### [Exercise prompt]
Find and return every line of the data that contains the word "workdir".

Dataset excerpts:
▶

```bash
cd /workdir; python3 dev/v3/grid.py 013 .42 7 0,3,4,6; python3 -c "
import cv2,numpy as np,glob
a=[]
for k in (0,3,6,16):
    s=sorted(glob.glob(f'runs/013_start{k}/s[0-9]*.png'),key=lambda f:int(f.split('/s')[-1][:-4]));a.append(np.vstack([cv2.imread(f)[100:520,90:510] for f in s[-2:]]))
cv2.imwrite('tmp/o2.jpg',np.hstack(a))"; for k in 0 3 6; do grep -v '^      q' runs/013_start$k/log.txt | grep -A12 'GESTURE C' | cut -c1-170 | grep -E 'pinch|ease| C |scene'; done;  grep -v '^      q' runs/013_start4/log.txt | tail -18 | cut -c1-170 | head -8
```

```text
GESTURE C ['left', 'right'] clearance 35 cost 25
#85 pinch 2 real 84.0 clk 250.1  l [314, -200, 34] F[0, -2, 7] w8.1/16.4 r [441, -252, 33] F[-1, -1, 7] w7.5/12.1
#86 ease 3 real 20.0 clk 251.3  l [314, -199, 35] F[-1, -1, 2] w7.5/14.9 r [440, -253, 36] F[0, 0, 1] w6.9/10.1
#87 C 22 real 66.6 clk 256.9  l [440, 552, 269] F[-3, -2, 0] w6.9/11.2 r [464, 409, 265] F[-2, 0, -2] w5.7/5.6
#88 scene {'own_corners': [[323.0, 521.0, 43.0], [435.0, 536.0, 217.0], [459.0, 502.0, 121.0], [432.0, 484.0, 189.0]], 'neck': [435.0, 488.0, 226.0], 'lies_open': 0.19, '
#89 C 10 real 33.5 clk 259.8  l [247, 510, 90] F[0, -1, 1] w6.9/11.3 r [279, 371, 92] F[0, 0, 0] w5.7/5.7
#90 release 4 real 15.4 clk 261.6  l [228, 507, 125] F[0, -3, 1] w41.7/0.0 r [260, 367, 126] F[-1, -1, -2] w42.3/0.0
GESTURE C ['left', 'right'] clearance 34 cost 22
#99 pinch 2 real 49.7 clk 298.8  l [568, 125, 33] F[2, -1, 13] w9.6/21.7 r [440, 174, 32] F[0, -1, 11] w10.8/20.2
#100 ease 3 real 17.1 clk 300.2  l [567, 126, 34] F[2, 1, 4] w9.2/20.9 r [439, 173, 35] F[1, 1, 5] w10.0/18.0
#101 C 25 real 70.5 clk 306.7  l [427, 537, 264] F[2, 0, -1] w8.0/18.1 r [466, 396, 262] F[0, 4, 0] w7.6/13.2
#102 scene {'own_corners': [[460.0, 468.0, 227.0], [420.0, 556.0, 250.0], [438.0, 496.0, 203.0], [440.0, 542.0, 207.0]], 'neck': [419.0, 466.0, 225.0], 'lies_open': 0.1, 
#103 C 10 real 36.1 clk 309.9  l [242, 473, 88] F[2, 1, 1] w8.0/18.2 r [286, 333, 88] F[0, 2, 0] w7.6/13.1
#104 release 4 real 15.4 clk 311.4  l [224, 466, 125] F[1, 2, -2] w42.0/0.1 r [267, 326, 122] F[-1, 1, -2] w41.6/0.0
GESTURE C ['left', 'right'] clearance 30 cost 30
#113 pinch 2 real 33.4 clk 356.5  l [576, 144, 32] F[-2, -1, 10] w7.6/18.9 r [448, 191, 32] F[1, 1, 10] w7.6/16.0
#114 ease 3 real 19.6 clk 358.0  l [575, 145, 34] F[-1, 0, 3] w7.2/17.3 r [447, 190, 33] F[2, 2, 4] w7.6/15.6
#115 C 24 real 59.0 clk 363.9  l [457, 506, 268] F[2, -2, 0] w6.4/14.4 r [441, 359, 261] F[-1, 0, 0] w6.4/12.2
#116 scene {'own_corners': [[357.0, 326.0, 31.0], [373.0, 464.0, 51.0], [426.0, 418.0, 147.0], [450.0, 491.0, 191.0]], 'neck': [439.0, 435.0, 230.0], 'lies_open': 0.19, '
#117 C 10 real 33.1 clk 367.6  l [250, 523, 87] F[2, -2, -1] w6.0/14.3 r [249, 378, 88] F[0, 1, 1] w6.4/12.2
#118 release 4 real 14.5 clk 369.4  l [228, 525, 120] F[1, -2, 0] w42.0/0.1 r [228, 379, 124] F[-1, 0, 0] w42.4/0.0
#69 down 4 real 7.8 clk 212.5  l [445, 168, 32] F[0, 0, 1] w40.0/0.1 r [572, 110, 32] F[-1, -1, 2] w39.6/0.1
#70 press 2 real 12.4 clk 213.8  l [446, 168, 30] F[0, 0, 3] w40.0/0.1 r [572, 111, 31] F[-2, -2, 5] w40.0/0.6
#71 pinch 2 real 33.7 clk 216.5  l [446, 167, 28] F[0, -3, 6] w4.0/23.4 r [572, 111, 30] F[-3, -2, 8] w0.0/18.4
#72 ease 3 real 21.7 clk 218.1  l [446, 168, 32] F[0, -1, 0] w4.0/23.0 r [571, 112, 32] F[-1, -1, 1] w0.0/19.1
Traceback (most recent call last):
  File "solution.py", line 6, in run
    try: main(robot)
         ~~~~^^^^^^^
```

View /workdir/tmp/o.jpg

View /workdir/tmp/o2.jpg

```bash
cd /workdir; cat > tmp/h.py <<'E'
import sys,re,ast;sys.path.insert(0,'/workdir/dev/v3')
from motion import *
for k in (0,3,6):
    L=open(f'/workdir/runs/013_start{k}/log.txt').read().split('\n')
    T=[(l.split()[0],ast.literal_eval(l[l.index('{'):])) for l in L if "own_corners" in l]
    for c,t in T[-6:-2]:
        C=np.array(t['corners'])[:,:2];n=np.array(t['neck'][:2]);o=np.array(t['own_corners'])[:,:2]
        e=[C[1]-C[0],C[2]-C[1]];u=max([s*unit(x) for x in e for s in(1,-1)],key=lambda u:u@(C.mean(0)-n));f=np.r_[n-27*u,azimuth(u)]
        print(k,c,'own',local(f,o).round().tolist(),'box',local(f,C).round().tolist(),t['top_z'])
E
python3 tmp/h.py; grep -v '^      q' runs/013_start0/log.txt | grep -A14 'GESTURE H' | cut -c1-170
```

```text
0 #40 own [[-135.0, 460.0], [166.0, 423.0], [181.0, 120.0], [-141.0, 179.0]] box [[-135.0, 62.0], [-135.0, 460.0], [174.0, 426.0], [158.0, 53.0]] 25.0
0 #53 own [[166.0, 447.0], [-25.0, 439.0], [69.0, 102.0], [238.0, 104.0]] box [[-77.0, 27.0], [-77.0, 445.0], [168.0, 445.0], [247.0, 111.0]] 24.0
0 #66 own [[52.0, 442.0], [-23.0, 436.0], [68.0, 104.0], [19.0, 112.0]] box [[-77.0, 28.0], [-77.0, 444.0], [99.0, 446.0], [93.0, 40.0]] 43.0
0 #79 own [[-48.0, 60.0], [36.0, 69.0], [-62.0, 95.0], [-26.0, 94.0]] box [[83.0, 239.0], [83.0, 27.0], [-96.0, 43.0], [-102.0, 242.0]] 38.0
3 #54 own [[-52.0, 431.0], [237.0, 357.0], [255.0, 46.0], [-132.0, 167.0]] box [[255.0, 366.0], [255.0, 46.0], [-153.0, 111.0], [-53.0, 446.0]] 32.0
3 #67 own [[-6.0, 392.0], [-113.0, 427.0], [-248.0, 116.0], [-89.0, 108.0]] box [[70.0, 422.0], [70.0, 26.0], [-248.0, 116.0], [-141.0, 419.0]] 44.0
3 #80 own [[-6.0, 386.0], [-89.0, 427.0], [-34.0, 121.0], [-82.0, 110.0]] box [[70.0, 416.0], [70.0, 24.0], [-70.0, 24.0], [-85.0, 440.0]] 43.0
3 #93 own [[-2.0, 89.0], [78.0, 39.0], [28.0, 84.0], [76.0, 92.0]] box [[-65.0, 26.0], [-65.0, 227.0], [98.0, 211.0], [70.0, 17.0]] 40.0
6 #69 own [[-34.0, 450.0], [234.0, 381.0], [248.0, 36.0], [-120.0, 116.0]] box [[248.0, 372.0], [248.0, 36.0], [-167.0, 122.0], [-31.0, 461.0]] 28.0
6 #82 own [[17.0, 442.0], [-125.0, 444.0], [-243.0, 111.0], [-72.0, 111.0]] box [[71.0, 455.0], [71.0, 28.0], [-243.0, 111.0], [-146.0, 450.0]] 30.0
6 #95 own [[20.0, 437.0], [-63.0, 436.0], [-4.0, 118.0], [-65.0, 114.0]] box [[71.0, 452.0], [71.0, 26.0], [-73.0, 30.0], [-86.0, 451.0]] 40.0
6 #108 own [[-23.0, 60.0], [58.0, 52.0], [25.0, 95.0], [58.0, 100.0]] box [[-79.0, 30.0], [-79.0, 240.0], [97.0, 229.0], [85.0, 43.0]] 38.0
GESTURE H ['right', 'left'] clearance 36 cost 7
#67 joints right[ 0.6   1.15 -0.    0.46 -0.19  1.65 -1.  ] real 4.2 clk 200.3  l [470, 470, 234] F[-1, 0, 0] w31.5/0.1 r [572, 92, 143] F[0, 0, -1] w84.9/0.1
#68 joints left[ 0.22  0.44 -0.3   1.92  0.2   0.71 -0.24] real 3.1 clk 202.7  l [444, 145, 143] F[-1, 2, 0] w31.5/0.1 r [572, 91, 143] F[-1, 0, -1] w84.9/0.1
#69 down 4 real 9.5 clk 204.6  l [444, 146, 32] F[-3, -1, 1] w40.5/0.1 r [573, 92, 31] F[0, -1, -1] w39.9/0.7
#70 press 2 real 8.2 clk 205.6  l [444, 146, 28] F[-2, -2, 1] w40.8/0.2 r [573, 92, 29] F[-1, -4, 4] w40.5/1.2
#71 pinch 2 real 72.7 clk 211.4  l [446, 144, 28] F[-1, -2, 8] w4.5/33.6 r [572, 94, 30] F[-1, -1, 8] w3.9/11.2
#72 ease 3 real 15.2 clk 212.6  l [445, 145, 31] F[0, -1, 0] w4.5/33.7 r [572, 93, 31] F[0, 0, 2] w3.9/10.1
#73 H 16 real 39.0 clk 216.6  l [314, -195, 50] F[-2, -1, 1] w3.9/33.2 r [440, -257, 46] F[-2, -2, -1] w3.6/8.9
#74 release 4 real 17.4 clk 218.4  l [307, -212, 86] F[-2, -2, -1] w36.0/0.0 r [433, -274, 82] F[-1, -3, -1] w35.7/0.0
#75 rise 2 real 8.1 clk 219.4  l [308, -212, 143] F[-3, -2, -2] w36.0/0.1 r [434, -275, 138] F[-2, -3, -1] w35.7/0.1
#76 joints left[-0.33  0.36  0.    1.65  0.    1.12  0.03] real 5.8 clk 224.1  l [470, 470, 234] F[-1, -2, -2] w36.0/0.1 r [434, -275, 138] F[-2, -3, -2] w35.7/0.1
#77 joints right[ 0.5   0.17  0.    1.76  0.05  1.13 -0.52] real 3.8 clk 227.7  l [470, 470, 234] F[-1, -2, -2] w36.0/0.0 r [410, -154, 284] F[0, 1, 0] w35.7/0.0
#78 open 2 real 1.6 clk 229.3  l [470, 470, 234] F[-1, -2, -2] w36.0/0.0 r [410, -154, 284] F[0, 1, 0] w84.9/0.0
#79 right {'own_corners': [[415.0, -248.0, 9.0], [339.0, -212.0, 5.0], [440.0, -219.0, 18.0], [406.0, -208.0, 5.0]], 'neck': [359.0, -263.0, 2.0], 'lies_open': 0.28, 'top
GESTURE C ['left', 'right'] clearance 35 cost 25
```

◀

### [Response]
cd /workdir; python3 dev/v3/grid.py 013 .42 7 0,3,4,6; python3 -c "
View /workdir/tmp/o.jpg
View /workdir/tmp/o2.jpg
cd /workdir; cat > tmp/h.py <<'E'
import sys,re,ast;sys.path.insert(0,'/workdir/dev/v3')
    L=open(f'/workdir/runs/013_start{k}/log.txt').read().split('\n')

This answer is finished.